Aku naik keatas ranjang dan mulai menutup mataku
.
.
.
Jae…Jae….Jae
Seseorang memanggilku dalam kegelapan, aku tidak bergerak ataupun berlari, seolah ada yang menahan kakiku seolah aku harus berada disana. Lama lama lingkaran hitam didepanku kian mengecil dan suara bisikan namaku kian keras terdengar.
"Jae…Jae…Jae.."
Aku mencoba berjalan mendekatinya, pelan-pelan, tidak kurasakan apa-apa pada kakiku atau pada tubuhku, biasanya aku bergetar ketakutan, ketika aku perlahan mendekati lingkaran hitam itu aku melihat ada seseorang disana menungguku, perempuan berambut panjang dengan baju putih membelakangiku, sayup-sayup ia memanggilku.
"Jae…"
"Jae"
Karena merasa tidak takut aku mendekatinya dan menggeser badannya, tubuhnya perlahan bergeser kearahku dan ia menatapku…namun kemana bibir dan rahangnya!
.
.
.
Aku membuka paksa mataku.
"Hah..hah..hah!"
Tenggorokan tercengkat, tangan dan badanku berkeringat, tubuhku bergetar hebat dan Yunho memegang pundakku.
"Kau kenapa Jae?".
"A…aku Yunho A..aku?"
"Kau pasti bermimpi buruk".
"Mimpi buruk?".
Yunho hendak pergi tapi aku menahannya.
"Mau kemana?"
"Sebentar" katanya.
Yunho pergi ke dapur sebentar kemudian kembali lagi untuk memberiku air putih
"Minumlah". Ujarnya sambil menyodorkan minuman padaku.

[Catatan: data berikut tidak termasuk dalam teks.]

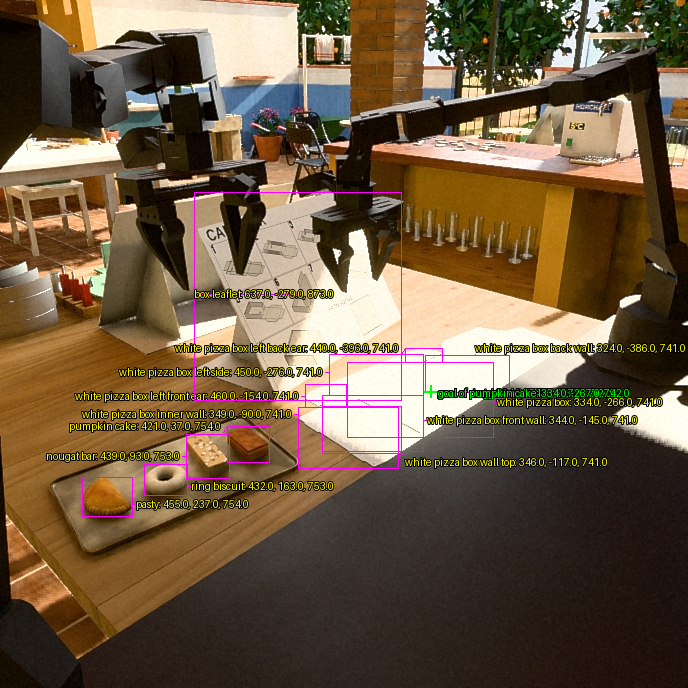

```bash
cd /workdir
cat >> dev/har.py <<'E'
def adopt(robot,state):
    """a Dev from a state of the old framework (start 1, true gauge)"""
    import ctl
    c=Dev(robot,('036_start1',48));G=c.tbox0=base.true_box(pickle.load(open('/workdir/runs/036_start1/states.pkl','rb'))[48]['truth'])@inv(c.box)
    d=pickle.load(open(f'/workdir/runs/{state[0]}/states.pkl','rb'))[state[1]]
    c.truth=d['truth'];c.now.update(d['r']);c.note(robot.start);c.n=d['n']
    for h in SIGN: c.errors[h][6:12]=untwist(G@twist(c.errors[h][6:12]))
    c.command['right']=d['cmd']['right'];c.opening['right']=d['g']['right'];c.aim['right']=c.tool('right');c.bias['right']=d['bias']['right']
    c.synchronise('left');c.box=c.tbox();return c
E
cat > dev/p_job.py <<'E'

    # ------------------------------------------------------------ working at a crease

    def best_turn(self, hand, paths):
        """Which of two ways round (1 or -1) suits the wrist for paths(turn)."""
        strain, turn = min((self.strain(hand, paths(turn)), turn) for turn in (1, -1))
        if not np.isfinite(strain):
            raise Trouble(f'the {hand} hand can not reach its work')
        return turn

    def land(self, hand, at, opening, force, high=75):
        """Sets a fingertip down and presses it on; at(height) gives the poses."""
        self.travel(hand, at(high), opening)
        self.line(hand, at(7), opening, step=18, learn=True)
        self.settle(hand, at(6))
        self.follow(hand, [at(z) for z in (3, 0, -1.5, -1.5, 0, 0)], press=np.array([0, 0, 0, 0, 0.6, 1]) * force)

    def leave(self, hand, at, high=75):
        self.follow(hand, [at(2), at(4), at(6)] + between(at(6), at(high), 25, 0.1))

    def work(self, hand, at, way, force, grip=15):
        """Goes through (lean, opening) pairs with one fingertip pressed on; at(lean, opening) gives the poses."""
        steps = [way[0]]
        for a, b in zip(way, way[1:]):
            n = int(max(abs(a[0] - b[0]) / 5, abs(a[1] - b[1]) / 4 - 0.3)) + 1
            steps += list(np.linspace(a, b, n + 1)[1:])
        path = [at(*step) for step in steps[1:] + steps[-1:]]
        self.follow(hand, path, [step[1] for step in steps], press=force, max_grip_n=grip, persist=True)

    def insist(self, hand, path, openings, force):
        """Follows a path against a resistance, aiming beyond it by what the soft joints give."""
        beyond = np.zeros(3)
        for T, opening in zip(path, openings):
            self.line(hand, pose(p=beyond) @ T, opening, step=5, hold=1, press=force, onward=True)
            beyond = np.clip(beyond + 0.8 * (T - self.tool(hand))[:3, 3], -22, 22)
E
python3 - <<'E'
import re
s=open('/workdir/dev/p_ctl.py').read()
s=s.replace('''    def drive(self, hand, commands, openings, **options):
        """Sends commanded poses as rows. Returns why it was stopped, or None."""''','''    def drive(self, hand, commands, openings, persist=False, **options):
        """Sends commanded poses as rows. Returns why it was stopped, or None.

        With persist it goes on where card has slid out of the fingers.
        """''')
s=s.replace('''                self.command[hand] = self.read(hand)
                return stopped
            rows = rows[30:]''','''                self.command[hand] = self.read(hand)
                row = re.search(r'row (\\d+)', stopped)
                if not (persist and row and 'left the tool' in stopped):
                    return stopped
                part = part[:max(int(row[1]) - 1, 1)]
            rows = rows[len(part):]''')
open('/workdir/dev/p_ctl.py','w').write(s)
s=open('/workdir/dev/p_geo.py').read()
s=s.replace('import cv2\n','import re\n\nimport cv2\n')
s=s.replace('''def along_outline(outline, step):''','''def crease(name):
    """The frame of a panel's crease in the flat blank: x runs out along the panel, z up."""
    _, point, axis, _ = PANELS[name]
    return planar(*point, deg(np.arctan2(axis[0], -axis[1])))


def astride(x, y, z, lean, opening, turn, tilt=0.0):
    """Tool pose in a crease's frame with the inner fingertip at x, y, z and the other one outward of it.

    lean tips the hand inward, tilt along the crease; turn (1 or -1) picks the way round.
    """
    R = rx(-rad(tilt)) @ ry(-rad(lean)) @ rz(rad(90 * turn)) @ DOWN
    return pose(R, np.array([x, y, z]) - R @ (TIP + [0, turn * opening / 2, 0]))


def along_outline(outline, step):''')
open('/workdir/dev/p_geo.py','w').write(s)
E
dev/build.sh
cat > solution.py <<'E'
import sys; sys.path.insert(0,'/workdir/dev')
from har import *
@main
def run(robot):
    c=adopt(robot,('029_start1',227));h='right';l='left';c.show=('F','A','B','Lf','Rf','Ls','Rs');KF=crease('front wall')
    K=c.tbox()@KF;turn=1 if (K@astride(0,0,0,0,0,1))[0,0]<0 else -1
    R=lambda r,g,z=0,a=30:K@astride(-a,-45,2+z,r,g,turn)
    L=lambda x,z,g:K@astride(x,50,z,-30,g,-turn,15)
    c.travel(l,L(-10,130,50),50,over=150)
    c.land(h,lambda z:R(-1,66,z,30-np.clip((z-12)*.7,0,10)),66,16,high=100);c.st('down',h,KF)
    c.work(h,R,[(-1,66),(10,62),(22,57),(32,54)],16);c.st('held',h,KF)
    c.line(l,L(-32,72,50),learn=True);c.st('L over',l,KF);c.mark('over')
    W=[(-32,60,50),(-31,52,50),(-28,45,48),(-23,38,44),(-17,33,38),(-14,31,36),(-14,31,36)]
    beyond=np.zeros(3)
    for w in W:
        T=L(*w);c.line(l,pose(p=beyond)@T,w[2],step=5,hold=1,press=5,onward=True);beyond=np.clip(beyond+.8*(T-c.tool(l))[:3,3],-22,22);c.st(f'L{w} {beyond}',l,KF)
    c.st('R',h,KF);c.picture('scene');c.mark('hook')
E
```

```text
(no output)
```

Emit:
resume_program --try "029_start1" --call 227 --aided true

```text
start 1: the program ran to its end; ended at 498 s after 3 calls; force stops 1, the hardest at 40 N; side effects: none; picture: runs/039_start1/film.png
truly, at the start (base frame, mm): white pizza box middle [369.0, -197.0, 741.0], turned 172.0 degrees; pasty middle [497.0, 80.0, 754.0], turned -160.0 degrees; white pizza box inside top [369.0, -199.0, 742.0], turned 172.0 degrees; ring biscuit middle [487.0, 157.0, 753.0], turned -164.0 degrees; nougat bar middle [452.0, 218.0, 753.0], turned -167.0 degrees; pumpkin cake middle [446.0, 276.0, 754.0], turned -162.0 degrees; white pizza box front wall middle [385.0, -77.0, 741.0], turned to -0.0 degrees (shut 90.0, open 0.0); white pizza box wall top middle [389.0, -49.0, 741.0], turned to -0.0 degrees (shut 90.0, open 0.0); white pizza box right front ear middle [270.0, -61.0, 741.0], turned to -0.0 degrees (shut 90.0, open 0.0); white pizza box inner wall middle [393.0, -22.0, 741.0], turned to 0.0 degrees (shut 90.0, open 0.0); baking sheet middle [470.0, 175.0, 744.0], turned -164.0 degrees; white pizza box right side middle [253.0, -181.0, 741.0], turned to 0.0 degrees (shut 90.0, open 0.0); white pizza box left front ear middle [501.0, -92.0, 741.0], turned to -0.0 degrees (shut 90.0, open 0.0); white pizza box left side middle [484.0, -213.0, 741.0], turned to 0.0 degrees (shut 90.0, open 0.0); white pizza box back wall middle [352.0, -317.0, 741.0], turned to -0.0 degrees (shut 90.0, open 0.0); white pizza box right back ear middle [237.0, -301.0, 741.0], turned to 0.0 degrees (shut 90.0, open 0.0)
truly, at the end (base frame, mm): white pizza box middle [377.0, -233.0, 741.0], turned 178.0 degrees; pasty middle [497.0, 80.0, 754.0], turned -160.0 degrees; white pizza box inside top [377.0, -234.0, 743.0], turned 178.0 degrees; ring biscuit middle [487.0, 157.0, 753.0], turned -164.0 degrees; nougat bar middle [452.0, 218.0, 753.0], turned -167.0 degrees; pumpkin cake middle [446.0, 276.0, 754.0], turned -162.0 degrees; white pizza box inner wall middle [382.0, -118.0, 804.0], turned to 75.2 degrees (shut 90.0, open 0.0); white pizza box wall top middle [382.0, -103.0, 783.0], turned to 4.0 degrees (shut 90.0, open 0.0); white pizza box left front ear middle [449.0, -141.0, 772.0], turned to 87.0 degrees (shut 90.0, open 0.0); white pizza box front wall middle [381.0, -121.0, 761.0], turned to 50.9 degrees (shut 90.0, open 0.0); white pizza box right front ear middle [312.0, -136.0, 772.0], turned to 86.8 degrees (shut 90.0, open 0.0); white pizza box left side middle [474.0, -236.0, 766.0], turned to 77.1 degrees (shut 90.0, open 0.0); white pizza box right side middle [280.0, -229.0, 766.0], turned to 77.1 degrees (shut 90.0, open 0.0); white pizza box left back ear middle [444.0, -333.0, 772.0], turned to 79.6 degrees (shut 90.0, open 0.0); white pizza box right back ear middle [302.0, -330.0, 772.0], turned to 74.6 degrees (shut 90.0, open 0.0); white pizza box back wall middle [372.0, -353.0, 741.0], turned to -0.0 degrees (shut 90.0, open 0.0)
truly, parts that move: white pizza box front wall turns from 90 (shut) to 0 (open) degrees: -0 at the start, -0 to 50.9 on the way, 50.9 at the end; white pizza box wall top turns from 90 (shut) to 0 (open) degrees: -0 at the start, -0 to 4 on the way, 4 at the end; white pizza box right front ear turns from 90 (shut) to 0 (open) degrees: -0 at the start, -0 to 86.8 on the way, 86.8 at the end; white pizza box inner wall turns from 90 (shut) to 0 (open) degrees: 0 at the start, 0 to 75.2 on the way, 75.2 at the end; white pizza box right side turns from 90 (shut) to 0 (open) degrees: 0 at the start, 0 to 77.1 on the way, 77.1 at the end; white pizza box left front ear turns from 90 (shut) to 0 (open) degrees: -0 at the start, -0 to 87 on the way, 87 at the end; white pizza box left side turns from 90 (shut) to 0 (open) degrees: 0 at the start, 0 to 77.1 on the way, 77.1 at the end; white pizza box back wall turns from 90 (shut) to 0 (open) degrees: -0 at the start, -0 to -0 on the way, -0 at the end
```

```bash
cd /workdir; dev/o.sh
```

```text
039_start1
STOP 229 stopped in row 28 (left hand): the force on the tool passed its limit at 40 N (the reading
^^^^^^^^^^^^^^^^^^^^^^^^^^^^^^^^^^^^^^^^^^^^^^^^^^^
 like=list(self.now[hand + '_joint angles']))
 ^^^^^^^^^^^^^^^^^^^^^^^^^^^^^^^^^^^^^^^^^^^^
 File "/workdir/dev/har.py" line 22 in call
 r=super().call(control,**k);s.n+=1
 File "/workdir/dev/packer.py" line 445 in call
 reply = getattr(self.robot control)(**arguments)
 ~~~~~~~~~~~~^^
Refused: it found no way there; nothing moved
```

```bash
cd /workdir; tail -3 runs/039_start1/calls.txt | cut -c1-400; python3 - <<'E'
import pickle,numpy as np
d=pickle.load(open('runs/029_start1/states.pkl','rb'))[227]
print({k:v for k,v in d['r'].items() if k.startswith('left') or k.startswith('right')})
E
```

Aku langsung menenggak minuman itu, perlahan-lahan dadaku mulai berdetak normal dan Yunho membaringkanku. Ketika aku mencoba untuk tidur kembali aku merasakan dari belakang yunho memelukku, anehnya aku tidak memberontak kali ini, mungkin karena aku merasa takut.
"Kau tidak perlu takut aku disampingmu" bisiknya menenangkanku.
Aku membalikkan badanku dan melihat wajahnya, tangannya masih melingkar ditubuhku
"Kau mau cari-cari kesempatan ya?"
Ia tersenyum.
"Mungkin, tapi kau tidak akan melepaskanku karena kau masih takut kan?"
Aku menutup mulutku, tidak bisa berkata apa-apa, aku memang takut setelah mimpi buruk tadi.
"Tidurlah, kau ujian besok" bisiknya
"Iya".
"Jangan lupa bangun pagi dan masakkan yang enak untukku".
"Aku malas masak besok"
"Dasar pemalas". Katanya.
Aku lalu menatap wajahnya
"Yunho…?"
"Hmmm?"
Aku menggeleng kepala
"Tidak. aku hanya ingin memanggil namamu". Kataku berseloroh
"Dasar aneh". Katanya.
Aku bergeser lebih dekat ke tubuhnya dan ia memelukku lebih erat.